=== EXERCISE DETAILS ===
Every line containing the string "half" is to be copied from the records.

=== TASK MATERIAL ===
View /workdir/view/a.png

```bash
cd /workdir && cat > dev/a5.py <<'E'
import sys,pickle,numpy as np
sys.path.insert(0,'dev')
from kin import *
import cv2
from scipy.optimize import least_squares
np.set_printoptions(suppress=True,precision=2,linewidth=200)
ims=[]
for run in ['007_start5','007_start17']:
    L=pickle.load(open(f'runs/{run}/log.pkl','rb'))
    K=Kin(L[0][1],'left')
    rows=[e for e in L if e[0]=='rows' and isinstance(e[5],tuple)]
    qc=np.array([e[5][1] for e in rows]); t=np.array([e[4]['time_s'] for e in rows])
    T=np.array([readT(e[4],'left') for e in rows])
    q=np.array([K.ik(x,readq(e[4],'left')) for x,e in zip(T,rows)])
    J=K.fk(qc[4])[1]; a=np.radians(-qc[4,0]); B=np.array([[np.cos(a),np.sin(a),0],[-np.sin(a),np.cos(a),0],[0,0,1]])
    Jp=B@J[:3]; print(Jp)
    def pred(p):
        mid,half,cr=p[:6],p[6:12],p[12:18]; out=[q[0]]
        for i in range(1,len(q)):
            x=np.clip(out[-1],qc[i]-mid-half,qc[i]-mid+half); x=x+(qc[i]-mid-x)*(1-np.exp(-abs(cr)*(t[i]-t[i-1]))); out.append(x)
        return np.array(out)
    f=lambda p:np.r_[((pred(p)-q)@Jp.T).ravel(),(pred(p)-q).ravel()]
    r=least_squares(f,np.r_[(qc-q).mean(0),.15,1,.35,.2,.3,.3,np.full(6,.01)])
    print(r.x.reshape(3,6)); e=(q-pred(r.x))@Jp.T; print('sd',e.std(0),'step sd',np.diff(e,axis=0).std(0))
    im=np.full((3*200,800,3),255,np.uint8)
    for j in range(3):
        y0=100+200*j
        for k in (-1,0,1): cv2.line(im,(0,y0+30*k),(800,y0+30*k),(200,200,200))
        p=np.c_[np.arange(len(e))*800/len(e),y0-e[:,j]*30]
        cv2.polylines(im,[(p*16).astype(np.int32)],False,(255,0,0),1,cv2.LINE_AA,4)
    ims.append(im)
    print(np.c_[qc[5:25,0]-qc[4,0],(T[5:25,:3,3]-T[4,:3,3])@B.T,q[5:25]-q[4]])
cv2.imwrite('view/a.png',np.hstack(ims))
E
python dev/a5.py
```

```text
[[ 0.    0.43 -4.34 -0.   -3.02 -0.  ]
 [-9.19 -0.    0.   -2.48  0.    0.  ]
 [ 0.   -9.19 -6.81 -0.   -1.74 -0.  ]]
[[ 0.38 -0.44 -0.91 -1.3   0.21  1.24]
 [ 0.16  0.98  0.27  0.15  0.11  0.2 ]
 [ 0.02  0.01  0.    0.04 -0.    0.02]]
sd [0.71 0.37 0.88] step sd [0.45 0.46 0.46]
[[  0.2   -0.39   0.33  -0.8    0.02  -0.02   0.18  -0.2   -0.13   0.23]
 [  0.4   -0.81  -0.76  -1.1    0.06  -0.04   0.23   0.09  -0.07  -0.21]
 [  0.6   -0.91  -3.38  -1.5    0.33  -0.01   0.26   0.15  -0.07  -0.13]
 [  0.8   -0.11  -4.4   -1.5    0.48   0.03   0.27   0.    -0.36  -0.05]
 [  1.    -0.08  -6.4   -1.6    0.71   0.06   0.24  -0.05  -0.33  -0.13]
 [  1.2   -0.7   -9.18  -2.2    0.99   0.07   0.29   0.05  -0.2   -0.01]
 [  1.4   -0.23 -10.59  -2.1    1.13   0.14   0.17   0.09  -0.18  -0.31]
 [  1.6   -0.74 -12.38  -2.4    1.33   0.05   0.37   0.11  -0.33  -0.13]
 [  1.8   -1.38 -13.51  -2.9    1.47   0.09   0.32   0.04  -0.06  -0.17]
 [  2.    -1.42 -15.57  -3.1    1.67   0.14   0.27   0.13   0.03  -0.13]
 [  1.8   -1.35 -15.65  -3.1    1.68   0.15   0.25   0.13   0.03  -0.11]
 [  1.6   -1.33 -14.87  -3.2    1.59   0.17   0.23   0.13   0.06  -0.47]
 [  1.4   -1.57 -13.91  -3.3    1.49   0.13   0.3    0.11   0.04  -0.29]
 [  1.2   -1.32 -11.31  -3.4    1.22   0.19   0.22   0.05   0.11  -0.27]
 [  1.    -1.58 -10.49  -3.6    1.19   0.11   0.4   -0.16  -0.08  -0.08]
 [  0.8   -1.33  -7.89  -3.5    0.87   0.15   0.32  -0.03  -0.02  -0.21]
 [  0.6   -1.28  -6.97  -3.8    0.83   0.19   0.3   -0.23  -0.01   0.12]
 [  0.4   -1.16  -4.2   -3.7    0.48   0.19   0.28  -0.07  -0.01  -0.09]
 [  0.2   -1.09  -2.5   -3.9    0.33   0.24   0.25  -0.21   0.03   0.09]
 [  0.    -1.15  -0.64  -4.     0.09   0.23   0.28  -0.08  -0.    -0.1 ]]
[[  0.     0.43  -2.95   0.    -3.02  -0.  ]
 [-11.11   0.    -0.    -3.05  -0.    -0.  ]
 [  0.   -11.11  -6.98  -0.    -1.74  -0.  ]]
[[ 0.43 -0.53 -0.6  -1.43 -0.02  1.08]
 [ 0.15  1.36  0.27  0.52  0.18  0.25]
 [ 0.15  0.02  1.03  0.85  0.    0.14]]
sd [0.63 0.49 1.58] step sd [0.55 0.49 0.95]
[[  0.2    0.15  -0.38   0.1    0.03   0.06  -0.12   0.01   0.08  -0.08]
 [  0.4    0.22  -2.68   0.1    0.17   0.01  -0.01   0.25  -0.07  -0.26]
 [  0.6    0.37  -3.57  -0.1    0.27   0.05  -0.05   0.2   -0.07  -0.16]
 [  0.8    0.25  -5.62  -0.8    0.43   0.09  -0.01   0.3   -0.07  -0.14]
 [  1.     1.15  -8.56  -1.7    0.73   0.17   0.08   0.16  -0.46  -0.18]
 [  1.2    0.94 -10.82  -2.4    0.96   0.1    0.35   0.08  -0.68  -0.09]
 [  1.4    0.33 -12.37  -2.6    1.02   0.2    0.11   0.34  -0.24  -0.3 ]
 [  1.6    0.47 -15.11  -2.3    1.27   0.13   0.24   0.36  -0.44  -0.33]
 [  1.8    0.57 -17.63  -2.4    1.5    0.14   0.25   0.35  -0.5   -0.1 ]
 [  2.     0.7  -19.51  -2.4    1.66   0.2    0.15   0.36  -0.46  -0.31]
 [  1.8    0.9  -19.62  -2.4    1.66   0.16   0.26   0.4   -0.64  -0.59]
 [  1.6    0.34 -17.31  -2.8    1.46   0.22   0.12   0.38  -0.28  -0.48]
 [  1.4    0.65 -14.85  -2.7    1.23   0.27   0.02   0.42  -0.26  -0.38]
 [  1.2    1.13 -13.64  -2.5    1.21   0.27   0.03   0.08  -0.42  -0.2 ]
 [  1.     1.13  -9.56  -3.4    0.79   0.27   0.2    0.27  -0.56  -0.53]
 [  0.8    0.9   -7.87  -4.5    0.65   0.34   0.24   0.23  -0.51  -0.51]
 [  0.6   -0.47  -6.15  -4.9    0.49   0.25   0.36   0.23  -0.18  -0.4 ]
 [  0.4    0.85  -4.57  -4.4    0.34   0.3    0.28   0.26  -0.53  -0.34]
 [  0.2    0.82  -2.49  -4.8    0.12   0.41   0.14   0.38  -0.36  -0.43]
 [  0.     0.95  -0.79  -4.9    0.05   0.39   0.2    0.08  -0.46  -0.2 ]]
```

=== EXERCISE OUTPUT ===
        mid,half,cr=p[:6],p[6:12],p[12:18]; out=[q[0]]
            x=np.clip(out[-1],qc[i]-mid-half,qc[i]-mid+half); x=x+(qc[i]-mid-x)*(1-np.exp(-abs(cr)*(t[i]-t[i-1]))); out.append(x)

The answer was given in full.